Ball

El tesoro estaba ahí, cerquita

Los grandes creen que la riqueza vive en el dinero, en el poder o en el modelo de auto que tengan. Este pibe la vivía en el lugar de sus sueños, con una pelota o con un simple gesto de sus jugadores preferidos. Con los años la nostalgia golpea la puerta y lo hace entrar a un mundo -casi- de fantasía.

Carlos era un chico más de 6 años. De una familia normal de clase media que subsistía, como podía, a la situación socioeconómica del país. Desde que nació por su sangre pasaban cuatro colores: el rojo y el negro, el azul y oro. Siempre fue hincha del Club Deportivo Independencia y de Boca Juniors.

Jugaba al fútbol, mucho, con sus amigos. También iba a la escuelita del club, su club. Esa canchita, de alfombra, que raspaba hasta las uñas cuando alguno se caía. Los martes a las seis era la cita; se sentaba en la línea de mitad de cancha, esperaba al profe y después era la hora de patear (patear y patear) esa bendita pelota que lo embobaba. ¡Si habrá hecho amigos ahí dentro! Muchísimos pibes iguales a él que también iban a patear una y otra vez; que también iban a ser felices. Que, al igual que él, decían: “la lleva Auzmendi, ahí va el Cabo, patea y ¡goooooool de Independencia!“.

Casi siempre iba a la cancha. A veces solo, a veces con algún vecino del barrio, otras veces con su papá. Ese equipo lo enamoraba, la hinchada también. De tanto ganar, el Club Deportivo Independencia tuvo la chance de jugar un torneo nacional, y le fue muy bien -¿Cómo no le iba a ir bien si tenía un equipo de la puta madre?-. Llegó lejos, muy lejos. No sólo en el certamen.

Aunque en esa época la economía no era la mejor y la riqueza no abundaba -salvo en algunos sectores-, ese muchachito la encontraba en ese predio pegadito a las vías del tren. Ahí, en ese lugar, no necesitaba más que unos cuantos gritos de la vieja Alicia y unos lindos goles de los colores de su alma. Las incontables veces que sintió una gran felicidad al entrar a la cancha de la mano del número 5, cuando toda la hinchada gritaba y festejaba la salida del equipo, hicieron de esos momentos algo único.

Una tarde, como otra de aquellas de domingo, cruzando la vía llegó al mundo.

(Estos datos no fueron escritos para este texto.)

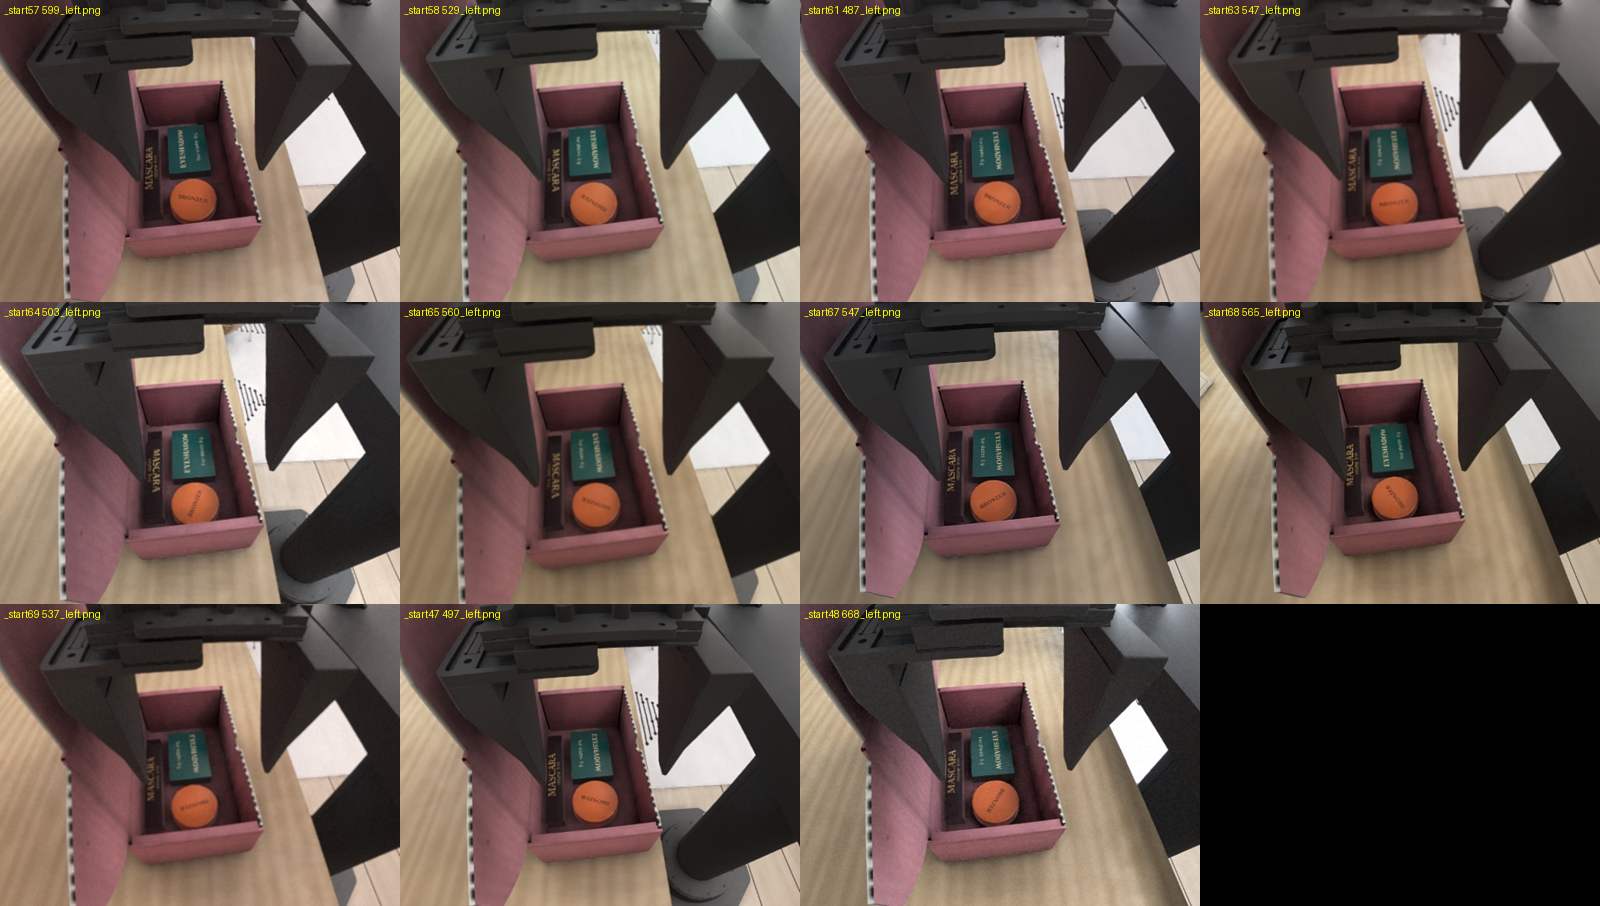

Era otra travesía por los torneos argentinos. La tribuna techada, los tablones de madera; la hinchada, los bombos y las banderas; papelitos de diario por todos lados. La felicidad le completaba el corazón, como un abrazo de su abuela o como gritar un gol en el baldío de la esquina. El cielo no estaba celeste, como lo había visto antes de llegar, y el sol no aparecía. Todo era gris, pero lejos de presentarse la gran tormenta que pronosticaban los servicios meteorológicos, lo que tapaba el resplandor del día eran los papelitos. Como si fueran billetes para comprar la coca en el entretiempo, este niño, enfundado en la casaca rojinegra, explotaba de emoción al verlos volar. El equipo estaba en la cancha. No había mas palabras. Los bombos y redoblantes se metían en la cabeza, los gritos resonaban en toda la cancha, y la gente no dejaba ni un espacio vacío.

Empezaba otra ilusión para ese pibe que con 6 años soñaba ver a uno de los equipos de sus amores jugar con el otro club que lo enloquecía. Los Auzmendi, los Landa, los López, los Fonte; una excusa atrás de otra para creer cada vez más en esa utopía.

Ya no recuerda el resultado del partido, ni quien deformó su cara para gritar “¡GOL!”, ni siquiera si hubo expulsados. Sólo la memoria lo pincha, como los piques cortos de Manolo Auzmendi o los bombazos de Ema Landa o como los robos de Marcos López en mitad de cancha, y le dice que ahí, en ese lugar, fue inmensamente rico y feliz. Cada tanto vuelve, ya no es lo mismo.

Ahora ese pibe de 6 años se convirtió en un muchacho de 22. Ya las preocupaciones son otras. Estudiar en la facultad, tener plata a fin de mes, poder comprarse ropa, triunfar en la vida. La felicidad vive en otras cosas, no alcanza con una simple pelota. A veces se dice a sí mismo que extraña a su yo pequeño, que extraña ir al terreno de la esquina para jugar toda la tarde; que no se olvida de la canchita que raspaba hasta las uñas, mucho menos de la lluvia de papelitos.

Hoy que se preocupa más por el dinero piensa, y cree, que está perdido midiendo todo con esa vara. Hasta que el niño aparece, se instala en el cerebro, pone sus ojos para ver la vida. De golpe está sentado en la línea esperando al profe del Deportivo Independencia, entrando a la cancha de la mano del número 5, escuchando los gritos de la vieja Alicia.